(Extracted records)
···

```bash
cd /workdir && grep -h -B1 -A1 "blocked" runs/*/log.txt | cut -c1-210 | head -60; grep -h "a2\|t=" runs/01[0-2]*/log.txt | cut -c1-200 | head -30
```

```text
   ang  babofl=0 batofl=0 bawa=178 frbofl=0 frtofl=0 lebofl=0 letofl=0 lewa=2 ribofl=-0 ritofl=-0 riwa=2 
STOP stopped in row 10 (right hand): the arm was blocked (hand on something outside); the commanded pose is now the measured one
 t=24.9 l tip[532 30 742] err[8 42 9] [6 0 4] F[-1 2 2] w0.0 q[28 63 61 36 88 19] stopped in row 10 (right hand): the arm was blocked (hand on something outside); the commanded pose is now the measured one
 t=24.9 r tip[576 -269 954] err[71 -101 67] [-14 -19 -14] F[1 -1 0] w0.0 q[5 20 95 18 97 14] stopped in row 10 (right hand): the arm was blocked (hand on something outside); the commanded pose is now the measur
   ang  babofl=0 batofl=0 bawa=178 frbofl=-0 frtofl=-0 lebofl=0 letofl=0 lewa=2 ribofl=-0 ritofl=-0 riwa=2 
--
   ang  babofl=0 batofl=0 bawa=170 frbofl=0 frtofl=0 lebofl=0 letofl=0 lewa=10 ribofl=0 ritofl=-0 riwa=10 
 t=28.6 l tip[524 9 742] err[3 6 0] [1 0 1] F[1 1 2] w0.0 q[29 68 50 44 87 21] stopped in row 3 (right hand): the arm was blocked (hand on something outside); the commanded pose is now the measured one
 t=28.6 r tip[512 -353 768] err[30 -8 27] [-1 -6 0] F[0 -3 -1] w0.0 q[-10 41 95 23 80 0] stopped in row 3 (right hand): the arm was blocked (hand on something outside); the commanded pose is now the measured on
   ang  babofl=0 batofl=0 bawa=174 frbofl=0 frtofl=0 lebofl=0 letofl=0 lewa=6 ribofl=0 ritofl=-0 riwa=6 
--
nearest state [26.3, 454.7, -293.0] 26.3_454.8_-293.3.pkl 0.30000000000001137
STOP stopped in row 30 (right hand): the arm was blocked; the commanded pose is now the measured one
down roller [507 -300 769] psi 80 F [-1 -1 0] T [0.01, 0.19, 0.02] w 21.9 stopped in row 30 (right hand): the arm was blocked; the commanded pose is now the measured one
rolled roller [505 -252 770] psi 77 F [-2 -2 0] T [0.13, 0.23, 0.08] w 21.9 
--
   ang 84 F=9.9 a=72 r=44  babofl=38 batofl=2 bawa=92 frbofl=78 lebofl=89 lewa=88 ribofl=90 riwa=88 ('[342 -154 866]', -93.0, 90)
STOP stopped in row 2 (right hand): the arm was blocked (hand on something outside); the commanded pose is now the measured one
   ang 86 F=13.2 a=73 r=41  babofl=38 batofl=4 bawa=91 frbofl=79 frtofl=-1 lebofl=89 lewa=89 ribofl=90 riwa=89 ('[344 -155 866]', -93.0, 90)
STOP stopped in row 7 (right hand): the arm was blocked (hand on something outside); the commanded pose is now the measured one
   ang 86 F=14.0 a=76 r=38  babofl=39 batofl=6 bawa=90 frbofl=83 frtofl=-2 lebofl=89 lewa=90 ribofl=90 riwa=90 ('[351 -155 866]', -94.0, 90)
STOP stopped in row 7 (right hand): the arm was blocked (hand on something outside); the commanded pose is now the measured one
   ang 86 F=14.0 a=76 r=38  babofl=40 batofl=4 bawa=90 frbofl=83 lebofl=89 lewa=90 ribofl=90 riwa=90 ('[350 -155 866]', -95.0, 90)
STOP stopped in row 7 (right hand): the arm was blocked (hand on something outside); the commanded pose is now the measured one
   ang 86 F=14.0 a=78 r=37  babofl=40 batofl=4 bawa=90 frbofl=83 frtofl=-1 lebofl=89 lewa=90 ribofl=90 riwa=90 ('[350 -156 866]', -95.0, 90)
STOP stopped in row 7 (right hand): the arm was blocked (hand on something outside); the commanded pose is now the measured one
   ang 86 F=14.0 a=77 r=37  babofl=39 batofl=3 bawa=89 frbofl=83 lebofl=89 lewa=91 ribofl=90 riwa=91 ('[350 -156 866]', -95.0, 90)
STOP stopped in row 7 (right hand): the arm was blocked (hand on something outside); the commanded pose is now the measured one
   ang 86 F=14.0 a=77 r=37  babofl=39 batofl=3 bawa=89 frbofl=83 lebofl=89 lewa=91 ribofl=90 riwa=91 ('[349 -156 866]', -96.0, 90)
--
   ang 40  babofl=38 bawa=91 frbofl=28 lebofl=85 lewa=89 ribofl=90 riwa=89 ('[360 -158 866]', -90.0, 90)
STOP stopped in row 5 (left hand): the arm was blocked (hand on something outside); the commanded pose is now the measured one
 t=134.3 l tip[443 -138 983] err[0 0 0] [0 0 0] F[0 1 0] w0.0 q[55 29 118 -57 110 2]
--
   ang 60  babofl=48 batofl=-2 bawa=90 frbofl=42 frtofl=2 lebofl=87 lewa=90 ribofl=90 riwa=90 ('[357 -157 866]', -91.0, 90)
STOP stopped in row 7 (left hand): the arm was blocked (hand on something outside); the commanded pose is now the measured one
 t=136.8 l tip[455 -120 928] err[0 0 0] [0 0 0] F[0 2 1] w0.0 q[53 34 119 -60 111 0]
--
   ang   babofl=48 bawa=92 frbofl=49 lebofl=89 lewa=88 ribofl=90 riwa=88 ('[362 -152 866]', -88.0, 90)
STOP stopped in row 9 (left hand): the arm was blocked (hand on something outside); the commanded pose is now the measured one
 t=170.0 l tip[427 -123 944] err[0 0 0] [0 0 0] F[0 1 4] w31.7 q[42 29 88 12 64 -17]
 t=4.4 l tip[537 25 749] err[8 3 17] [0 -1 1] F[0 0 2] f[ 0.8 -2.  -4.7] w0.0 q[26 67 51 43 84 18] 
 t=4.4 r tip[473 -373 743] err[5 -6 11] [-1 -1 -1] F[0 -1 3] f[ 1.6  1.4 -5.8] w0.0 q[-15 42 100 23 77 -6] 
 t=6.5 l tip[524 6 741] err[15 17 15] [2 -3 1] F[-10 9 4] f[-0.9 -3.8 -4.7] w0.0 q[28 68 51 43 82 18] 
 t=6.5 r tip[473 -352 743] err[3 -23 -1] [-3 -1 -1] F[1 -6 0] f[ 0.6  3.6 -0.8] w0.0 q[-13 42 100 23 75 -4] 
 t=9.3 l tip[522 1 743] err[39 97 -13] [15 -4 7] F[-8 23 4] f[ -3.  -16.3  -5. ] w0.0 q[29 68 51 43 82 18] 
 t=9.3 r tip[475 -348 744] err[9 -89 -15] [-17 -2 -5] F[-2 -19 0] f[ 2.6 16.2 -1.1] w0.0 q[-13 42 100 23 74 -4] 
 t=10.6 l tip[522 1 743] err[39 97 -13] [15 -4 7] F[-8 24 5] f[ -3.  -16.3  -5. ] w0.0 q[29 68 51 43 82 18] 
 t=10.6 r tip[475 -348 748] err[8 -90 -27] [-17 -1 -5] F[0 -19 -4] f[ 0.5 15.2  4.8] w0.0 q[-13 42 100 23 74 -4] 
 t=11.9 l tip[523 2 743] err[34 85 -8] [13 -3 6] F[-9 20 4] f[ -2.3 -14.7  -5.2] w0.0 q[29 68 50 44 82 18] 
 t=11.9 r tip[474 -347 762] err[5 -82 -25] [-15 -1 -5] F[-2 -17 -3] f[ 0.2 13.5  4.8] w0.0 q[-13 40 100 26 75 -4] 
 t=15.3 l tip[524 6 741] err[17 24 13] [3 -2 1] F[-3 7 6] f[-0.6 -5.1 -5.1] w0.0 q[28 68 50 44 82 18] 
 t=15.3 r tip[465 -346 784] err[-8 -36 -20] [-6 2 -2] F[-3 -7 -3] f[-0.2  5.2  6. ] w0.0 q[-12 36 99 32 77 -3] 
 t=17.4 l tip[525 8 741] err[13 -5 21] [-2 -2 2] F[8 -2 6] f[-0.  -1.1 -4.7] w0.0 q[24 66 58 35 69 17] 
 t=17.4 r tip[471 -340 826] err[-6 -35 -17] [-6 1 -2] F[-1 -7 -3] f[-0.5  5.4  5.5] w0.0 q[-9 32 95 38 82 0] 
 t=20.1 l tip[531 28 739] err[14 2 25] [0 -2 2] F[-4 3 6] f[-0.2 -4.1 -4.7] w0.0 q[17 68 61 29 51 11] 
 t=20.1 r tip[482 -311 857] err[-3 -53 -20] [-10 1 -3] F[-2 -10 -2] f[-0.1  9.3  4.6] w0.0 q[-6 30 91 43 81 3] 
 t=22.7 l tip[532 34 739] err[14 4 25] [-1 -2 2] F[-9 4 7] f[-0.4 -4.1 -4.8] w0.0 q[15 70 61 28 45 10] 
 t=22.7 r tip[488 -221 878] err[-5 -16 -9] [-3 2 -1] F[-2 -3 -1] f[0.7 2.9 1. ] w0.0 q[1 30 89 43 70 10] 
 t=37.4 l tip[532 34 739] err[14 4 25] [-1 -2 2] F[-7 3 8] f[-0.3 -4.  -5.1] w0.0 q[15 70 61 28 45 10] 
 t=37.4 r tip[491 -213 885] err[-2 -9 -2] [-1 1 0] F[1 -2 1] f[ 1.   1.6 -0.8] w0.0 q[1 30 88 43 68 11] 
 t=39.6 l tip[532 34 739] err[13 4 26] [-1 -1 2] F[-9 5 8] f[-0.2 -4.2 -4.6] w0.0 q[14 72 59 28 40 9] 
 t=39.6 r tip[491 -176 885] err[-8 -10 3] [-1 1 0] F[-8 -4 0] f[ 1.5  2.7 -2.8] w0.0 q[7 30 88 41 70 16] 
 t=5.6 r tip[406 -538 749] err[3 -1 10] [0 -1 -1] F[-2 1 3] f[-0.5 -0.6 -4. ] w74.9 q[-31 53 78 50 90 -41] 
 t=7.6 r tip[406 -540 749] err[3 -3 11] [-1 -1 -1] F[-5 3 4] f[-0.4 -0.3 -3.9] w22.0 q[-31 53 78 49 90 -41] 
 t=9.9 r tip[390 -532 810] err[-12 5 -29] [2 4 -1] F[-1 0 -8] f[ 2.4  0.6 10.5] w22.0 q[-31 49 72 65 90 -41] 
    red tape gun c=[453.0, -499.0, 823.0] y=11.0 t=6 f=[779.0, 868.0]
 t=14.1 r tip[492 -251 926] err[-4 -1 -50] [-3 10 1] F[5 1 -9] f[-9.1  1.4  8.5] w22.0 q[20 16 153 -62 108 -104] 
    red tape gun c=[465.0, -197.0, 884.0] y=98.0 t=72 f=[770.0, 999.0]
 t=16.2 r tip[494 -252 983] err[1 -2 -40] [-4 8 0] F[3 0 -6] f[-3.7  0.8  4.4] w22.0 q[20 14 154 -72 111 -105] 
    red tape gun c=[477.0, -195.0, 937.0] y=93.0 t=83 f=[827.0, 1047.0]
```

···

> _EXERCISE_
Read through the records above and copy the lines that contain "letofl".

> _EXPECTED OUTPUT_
   ang  babofl=0 batofl=0 bawa=178 frbofl=0 frtofl=0 lebofl=0 letofl=0 lewa=2 ribofl=-0 ritofl=-0 riwa=2 
   ang  babofl=0 batofl=0 bawa=178 frbofl=-0 frtofl=-0 lebofl=0 letofl=0 lewa=2 ribofl=-0 ritofl=-0 riwa=2 
   ang  babofl=0 batofl=0 bawa=170 frbofl=0 frtofl=0 lebofl=0 letofl=0 lewa=10 ribofl=0 ritofl=-0 riwa=10 
   ang  babofl=0 batofl=0 bawa=174 frbofl=0 frtofl=0 lebofl=0 letofl=0 lewa=6 ribofl=0 ritofl=-0 riwa=6 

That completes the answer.